Upgrading sanitation in informal settlements in Lusaka

Project Active from to Cities

Despite significant investments by governments, international donors and NGOs in bringing sanitation to low-income communities, the adoption of improved sanitation by low-income households has remained stubbornly low. Building on a recent but flourishing literature stressing the importance of social networks on influencing individuals’ behaviour, this study will address two questions: What are the magnitude and the nature of peer effects on the adoption of a new sanitation technology? Given what we will learn about these effects, how can policy-makers and NGOs design their interventions to maximize take-up?

In order to answer these questions in the Zambian context, this study partners with Water and Sanitation for the Urban Poor (WSUP) to carry out research to test different strategies to encourage the inhabitants of Chazanga, a poor urban neighbourhood in Lusaka, Zambia to connect to modern sewage services. By mid-2016, WSUP plans to establish a supply chain for pour-flush toilets and septic tanks in this compound, in collaboration with the Lusaka Water Trust, a water provider to peri-urban areas under the management of Lusaka Water and Sewage Company. This solution, which will be adopted by plots (usually 3-5 households, managed by a landlord who may or may not live on site), represents one step above the current sanitation situation. As part of their program, WSUP will conduct community education and marketing to promote the construction of pour-flush latrines and septic tank connection, and has consented to submit aspects of this project to evaluation.

In this study, we will elicit the distribution of the willingness-to-pay for pour-flush toilets and unpack the dominating explanations of low adoption. We will document how social networks link households in Chazanga and how network ties affect adoption decisions.

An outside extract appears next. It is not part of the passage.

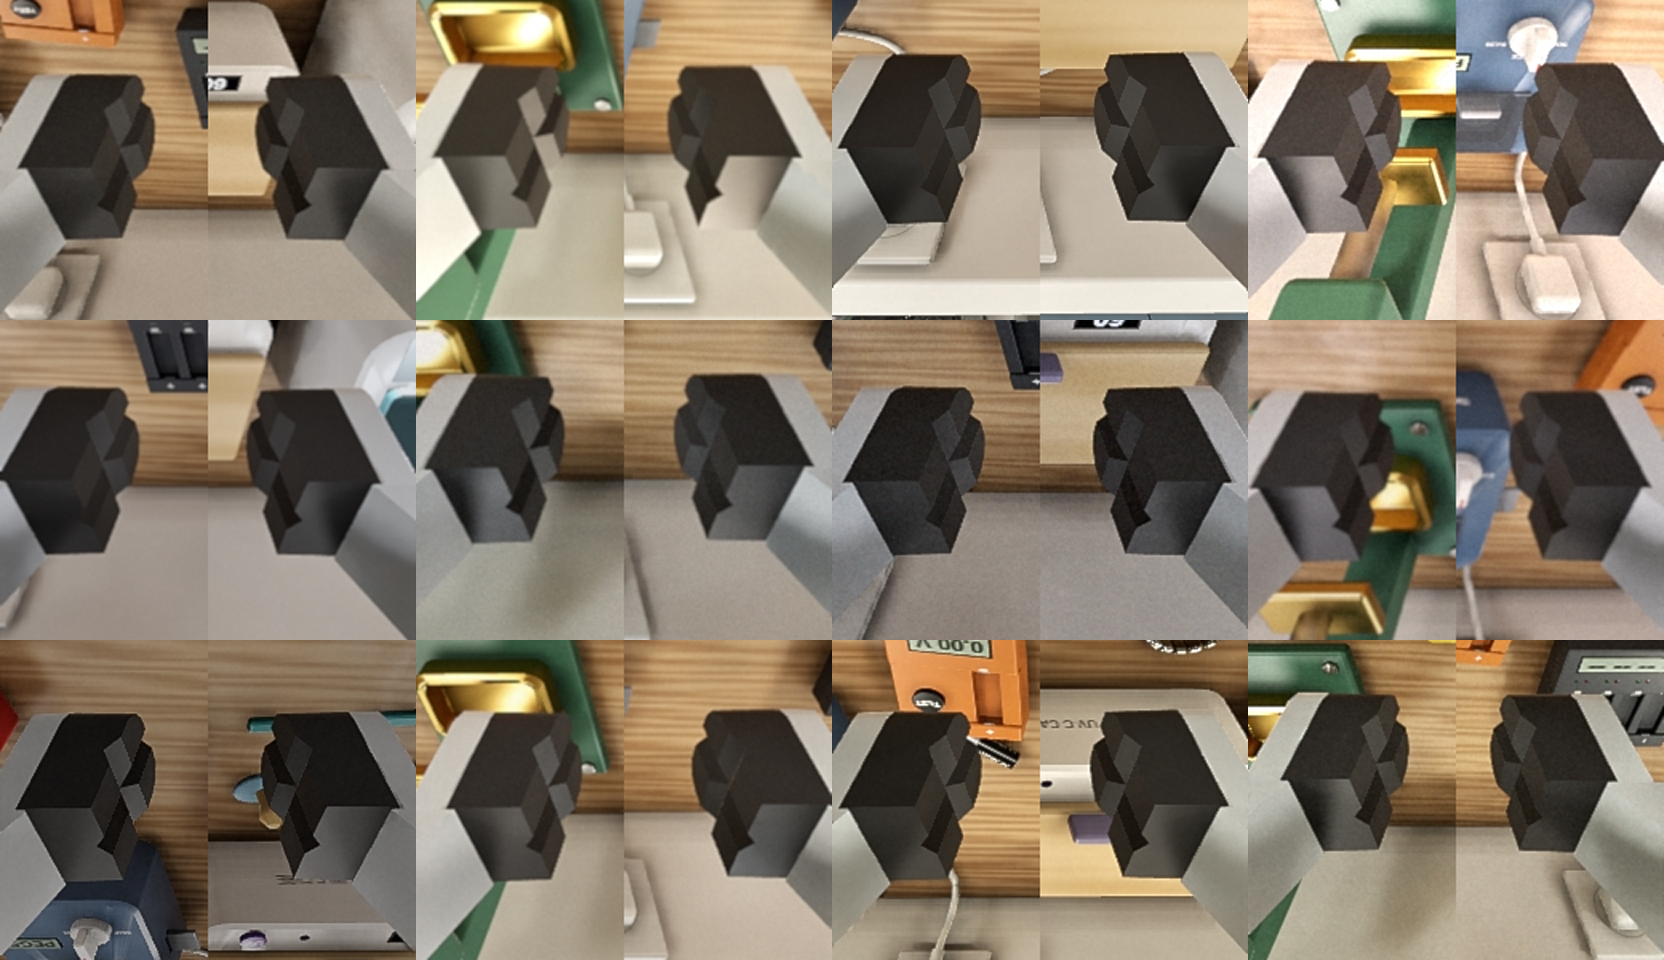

We will examine how subsidies, access to credit, and social incentives compare in encouraging households to adopt the pour-flush/septic-tank solution supplied by WSUP. To reach causal inference, we will use a randomised controlled trial. The randomisation unit is the plot and most of the interventions will target the landlords of these plots.

The first stage will consist in randomly allocating the population into 4 treatment arms. The control group will receive no particular intervention. In the subsidy group, the landlords will be proposed a voucher to buy the sanitation solution at a lower price. In the credit group, the landlords will be offered a micro-credit solution to buy the product with instalments. The coordination group will be offered a coordination intervention that increases communication between landlords and tenants.

The distribution of the voucher will take the form of a Becker-DeGroot-Marschak (BDM) game, which offers the benefit to both elicit the landlord’s willingness to pay and randomise whether the landlord is offered the subsidy. Landlords who have been randomly assigned to play the BDM game will reveal the maximum amount they would pay to have the pour-flush toilet installed (their willingness to pay). Then, they will draw a price between zero and the true price of the pour-flush latrine. If the draw price is equal to or below their stated willingness to pay, the landlord will pay the amount of the draw price to have the latrine installed. The difference between the true cost and the draw price will be the subsidy voucher. If the price drawn is higher than the maximum amount stated by the landlord, there is no transaction.

Landlords in the credit group will be offered a credit solution, coupled with a subsidy, to pay for the improved sanitation, in the form of a BDM game. To make it easy to understand, the previous game will be played except that landlords will now bid on a monthly amount they will have to repay each month during 12 months. A price will be drawn: if the price is higher than the monthly amount bid, no transaction will occur; if it is lower, the landlord will commit the price drawn each month and will receive the latrine in exchange. The credit arm will be done in collaboration with a local microfinance institution.

The coordination intervention will take place at the plot level and involve both the landlord and his tenants. Anecdotal evidence suggests that low take-up is as a result of a lack of communication between tenants and landlord about sanitation and rents. If the new sanitation system is valued by tenants and the landlord does not have strong credit constraints, we expect agents to reach a solution in which sanitation is improved in exchange for a rent increase. The idea of this intervention is to propose the deal explicitly to all agents of the plot so that they can start to discuss and eventually take up.

Since the health benefits from adopting improved sanitation solutions also likely depend on the adoption rates of neighbouring households, we also intend to measure the externalities to sanitation improvement. In particular, to examine how households are affected by having a greater (or lesser) proportion of their neighbours with improved sanitation. This second stage does not involve any intervention; we only intend to measure how adoption spreads through social networks. Our experiment is designed so that we can disentangle two competing hypotheses underlying peer effects: (i) learning (as neighbours get equipped, a household learns about the benefits it could experience with adoption), and (ii) social norm (a household may incur a cost in being the only one to use or not use a new technology). Separating the two explanations will lead to richer policy recommendations, which can in turn improve the cost-effectiveness of future programs.